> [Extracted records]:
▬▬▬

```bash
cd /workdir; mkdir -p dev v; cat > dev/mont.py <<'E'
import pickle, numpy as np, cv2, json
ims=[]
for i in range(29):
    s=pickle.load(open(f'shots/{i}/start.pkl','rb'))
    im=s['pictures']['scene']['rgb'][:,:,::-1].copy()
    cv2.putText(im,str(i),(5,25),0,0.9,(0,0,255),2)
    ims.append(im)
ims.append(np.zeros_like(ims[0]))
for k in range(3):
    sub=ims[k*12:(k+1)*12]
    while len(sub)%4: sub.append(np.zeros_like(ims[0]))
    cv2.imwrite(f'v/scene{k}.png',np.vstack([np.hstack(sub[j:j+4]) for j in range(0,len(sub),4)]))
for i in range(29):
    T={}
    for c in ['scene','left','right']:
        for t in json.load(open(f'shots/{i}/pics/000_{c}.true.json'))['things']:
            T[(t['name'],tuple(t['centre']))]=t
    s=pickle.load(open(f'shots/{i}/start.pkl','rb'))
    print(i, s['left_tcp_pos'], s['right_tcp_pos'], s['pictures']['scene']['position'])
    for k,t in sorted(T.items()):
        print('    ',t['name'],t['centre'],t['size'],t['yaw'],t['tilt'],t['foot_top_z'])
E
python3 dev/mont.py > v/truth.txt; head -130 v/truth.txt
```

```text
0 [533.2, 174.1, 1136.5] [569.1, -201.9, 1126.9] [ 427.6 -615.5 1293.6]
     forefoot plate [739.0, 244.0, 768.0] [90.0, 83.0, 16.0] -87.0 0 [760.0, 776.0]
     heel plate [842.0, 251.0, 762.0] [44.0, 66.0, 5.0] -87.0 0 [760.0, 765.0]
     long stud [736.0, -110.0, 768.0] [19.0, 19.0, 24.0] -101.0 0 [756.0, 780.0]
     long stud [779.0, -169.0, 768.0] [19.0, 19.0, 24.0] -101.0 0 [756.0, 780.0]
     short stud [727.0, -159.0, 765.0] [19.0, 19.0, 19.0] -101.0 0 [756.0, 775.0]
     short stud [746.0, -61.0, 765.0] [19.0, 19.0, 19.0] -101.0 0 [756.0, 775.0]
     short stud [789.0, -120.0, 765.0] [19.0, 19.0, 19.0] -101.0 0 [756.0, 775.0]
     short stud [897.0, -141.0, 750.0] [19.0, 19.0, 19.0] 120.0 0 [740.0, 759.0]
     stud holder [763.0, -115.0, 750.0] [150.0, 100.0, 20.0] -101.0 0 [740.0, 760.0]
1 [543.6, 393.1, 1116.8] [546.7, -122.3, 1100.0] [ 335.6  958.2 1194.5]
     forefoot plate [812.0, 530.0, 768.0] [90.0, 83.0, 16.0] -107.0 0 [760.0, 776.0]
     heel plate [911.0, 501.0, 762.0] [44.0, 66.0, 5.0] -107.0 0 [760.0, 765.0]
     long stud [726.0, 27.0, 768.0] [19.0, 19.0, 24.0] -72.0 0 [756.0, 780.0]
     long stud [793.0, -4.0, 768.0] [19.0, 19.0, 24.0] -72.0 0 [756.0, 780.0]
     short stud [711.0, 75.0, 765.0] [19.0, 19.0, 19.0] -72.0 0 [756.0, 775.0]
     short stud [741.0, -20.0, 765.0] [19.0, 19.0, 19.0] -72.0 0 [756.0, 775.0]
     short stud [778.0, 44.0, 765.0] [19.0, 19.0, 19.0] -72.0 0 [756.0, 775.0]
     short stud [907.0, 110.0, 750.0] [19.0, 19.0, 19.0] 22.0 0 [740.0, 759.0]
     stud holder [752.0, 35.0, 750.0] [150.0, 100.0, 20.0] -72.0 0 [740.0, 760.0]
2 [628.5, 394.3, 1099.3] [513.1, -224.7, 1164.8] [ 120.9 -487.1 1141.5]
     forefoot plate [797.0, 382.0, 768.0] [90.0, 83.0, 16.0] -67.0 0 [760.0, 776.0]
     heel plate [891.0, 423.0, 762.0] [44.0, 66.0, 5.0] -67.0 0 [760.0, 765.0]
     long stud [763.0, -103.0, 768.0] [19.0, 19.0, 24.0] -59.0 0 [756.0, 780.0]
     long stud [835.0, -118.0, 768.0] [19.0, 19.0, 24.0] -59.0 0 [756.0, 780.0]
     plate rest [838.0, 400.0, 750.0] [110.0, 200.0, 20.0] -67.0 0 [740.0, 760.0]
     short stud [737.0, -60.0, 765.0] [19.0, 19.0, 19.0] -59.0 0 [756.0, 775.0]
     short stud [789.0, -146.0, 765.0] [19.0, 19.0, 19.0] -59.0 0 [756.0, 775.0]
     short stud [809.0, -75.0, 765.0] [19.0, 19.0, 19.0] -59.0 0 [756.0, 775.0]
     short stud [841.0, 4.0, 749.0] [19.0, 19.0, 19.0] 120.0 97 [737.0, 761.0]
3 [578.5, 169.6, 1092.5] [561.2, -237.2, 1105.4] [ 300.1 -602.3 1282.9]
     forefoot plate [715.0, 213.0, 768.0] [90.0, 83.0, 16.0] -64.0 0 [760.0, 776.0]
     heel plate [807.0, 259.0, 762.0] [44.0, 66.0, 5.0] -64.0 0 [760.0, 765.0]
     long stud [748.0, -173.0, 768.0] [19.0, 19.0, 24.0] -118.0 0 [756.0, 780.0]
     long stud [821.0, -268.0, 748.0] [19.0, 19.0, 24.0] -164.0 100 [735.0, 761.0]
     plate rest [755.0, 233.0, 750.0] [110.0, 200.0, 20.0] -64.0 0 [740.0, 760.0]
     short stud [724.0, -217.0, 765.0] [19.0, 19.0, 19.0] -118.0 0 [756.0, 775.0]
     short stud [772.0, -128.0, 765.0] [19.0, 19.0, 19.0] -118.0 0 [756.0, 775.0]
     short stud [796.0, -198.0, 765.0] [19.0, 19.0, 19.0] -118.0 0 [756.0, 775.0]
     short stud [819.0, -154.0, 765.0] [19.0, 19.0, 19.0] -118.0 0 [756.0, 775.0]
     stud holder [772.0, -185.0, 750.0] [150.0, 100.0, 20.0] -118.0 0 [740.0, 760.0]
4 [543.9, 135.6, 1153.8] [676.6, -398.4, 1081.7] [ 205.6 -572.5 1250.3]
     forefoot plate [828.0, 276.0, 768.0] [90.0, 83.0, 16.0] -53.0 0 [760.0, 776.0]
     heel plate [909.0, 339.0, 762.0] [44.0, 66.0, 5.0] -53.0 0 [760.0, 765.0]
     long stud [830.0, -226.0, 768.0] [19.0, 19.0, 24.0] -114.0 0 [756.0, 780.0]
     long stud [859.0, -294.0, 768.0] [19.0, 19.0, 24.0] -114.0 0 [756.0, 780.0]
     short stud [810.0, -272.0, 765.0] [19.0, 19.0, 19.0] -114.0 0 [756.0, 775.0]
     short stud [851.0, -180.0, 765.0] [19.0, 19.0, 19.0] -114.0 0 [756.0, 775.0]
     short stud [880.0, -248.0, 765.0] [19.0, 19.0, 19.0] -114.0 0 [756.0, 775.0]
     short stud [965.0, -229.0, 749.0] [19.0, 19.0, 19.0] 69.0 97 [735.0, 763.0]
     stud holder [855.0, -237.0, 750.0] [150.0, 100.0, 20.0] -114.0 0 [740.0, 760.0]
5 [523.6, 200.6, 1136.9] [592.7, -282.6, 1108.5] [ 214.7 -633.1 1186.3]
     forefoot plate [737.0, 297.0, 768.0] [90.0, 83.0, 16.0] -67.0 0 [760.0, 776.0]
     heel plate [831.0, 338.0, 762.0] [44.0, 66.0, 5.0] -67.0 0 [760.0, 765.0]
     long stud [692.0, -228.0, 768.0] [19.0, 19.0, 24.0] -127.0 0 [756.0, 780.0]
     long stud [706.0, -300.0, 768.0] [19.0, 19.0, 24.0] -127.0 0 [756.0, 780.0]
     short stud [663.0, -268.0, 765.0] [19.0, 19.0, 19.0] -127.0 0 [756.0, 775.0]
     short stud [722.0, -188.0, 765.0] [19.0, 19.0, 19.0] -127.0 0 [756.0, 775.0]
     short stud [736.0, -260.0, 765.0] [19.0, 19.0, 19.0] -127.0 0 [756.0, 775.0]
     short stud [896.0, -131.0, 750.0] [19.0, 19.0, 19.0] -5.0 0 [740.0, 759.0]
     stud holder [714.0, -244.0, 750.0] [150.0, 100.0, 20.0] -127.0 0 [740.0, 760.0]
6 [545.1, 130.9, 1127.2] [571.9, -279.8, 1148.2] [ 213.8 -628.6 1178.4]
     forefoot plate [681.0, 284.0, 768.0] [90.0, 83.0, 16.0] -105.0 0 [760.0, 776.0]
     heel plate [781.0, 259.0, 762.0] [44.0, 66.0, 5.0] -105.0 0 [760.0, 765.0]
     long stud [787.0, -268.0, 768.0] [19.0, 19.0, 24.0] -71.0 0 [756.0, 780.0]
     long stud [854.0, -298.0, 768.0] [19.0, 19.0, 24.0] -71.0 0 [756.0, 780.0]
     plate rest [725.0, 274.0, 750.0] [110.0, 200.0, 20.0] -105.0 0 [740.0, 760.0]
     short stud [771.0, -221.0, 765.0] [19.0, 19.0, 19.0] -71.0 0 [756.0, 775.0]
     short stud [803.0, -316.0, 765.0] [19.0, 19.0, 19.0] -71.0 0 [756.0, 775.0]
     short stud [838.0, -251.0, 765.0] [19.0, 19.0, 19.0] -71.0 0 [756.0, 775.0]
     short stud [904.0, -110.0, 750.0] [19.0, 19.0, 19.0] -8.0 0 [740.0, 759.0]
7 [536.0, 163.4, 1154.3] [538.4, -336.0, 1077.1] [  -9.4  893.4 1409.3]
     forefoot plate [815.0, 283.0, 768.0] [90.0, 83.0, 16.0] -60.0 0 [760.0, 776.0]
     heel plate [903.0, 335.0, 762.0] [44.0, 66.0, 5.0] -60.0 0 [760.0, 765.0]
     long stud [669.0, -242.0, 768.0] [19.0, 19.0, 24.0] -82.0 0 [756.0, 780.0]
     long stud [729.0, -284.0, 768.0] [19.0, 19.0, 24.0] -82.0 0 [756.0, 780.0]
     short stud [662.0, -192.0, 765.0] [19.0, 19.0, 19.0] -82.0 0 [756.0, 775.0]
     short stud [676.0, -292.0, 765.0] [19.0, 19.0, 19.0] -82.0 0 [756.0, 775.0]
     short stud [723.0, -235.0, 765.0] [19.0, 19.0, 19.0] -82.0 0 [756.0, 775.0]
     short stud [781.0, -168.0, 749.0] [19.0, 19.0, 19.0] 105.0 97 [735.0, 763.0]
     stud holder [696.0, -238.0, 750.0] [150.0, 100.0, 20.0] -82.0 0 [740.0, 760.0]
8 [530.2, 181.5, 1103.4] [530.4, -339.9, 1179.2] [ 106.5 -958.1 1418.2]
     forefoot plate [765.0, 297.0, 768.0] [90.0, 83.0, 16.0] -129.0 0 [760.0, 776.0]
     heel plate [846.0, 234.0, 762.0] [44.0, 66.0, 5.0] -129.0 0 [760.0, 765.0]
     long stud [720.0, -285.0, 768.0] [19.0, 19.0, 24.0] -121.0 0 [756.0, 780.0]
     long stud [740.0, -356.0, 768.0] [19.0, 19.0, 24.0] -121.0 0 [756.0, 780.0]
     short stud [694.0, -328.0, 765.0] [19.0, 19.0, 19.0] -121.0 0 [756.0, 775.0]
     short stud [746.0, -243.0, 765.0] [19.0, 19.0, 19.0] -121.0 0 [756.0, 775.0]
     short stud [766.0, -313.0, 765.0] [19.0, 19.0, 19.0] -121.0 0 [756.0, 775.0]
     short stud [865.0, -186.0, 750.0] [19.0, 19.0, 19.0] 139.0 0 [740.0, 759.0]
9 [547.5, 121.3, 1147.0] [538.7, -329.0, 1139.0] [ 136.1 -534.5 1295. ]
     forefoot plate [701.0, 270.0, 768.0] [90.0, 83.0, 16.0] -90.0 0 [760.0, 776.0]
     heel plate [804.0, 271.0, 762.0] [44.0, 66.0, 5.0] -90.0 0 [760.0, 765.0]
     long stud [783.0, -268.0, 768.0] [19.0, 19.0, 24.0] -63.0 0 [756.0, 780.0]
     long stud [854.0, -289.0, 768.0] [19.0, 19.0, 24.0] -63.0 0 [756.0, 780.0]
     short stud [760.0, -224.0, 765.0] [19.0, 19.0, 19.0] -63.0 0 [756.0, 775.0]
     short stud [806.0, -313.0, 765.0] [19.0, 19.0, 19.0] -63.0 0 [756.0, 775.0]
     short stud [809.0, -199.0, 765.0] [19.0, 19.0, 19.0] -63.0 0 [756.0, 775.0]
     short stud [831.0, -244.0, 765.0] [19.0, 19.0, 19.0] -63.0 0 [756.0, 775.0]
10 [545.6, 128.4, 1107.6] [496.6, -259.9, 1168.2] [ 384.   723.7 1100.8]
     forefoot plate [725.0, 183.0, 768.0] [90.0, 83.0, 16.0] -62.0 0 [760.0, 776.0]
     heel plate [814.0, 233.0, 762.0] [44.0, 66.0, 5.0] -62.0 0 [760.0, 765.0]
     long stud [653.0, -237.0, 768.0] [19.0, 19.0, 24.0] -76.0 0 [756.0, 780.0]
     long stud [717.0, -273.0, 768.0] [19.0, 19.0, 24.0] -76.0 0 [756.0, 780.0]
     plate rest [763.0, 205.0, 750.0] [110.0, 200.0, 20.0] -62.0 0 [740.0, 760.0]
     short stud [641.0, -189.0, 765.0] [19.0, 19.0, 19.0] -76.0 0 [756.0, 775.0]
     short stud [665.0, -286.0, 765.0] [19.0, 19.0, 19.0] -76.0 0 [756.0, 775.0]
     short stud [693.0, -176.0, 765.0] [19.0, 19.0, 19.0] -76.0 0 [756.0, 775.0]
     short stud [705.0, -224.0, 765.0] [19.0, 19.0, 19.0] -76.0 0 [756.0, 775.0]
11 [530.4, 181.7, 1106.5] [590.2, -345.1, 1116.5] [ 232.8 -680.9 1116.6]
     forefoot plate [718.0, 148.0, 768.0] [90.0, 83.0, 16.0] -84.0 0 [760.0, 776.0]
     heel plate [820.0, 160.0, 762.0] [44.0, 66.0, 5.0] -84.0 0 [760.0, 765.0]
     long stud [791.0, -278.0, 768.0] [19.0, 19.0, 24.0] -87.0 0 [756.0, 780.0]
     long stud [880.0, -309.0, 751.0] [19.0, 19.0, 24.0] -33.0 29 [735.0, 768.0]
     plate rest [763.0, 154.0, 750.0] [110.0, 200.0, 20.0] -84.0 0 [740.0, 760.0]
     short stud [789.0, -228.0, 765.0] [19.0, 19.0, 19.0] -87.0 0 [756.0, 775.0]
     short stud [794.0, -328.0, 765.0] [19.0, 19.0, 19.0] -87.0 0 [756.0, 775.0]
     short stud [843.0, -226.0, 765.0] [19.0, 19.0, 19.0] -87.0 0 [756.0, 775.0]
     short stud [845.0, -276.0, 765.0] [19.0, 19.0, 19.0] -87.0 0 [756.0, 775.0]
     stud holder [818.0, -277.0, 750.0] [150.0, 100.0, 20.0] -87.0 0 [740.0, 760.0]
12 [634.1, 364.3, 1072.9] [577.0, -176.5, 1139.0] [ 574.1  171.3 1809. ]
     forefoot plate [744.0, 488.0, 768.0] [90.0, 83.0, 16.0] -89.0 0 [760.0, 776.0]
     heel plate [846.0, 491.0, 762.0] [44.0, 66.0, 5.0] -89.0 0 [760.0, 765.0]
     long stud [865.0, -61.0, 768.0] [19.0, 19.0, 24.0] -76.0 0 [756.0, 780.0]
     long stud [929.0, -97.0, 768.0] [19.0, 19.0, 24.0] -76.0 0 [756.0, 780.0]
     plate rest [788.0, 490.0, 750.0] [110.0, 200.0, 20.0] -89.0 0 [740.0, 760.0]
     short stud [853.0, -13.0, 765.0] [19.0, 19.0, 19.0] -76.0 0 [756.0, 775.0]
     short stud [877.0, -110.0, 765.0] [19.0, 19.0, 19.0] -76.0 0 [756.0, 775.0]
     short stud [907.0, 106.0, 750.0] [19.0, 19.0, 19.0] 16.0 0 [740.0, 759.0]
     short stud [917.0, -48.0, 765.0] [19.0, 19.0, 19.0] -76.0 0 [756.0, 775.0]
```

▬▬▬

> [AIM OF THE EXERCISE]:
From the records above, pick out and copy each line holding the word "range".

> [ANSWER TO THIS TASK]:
for i in range(29):
for k in range(3):
    cv2.imwrite(f'v/scene{k}.png',np.vstack([np.hstack(sub[j:j+4]) for j in range(0,len(sub),4)]))
for i in range(29):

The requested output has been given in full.